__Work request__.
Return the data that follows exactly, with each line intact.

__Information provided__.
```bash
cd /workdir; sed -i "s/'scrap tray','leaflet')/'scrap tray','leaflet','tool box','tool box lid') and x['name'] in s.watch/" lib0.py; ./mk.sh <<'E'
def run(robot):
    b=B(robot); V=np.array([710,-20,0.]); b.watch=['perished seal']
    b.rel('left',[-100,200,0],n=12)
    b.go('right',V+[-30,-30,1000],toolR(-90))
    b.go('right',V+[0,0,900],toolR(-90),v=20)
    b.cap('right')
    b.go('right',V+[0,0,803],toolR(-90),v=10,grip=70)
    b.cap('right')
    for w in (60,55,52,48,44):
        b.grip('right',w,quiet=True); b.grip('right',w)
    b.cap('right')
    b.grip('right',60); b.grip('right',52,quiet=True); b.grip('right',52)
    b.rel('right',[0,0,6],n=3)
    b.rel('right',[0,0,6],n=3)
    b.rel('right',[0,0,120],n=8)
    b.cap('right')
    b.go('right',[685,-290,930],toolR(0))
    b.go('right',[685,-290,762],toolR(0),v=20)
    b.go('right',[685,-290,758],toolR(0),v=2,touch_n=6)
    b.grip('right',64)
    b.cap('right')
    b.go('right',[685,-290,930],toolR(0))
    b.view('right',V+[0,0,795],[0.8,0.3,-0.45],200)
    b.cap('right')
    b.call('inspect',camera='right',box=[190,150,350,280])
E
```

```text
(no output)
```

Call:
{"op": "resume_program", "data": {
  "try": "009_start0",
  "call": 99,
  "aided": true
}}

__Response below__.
```bash
cd /workdir; sed -i "s/'scrap tray','leaflet')/'scrap tray','leaflet','tool box','tool box lid') and x['name'] in s.watch/" lib0.py; ./mk.sh <<'E'
def run(robot):
    b=B(robot); V=np.array([710,-20,0.]); b.watch=['perished seal']
    b.rel('left',[-100,200,0],n=12)
    b.go('right',V+[-30,-30,1000],toolR(-90))
    b.go('right',V+[0,0,900],toolR(-90),v=20)
    b.cap('right')
    b.go('right',V+[0,0,803],toolR(-90),v=10,grip=70)
    b.cap('right')
    for w in (60,55,52,48,44):
        b.grip('right',w,quiet=True); b.grip('right',w)
    b.cap('right')
    b.grip('right',60); b.grip('right',52,quiet=True); b.grip('right',52)
    b.rel('right',[0,0,6],n=3)
    b.rel('right',[0,0,6],n=3)
    b.rel('right',[0,0,120],n=8)
    b.cap('right')
    b.go('right',[685,-290,930],toolR(0))
    b.go('right',[685,-290,762],toolR(0),v=20)
    b.go('right',[685,-290,758],toolR(0),v=2,touch_n=6)
    b.grip('right',64)
    b.cap('right')
    b.go('right',[685,-290,930],toolR(0))
    b.view('right',V+[0,0,795],[0.8,0.3,-0.45],200)
    b.cap('right')
    b.call('inspect',camera='right',box=[190,150,350,280])
E
```

```text
(no output)
```

Call:
{"op": "resume_program", "data": {
  "try": "009_start0",
  "call": 99,
  "aided": true
}}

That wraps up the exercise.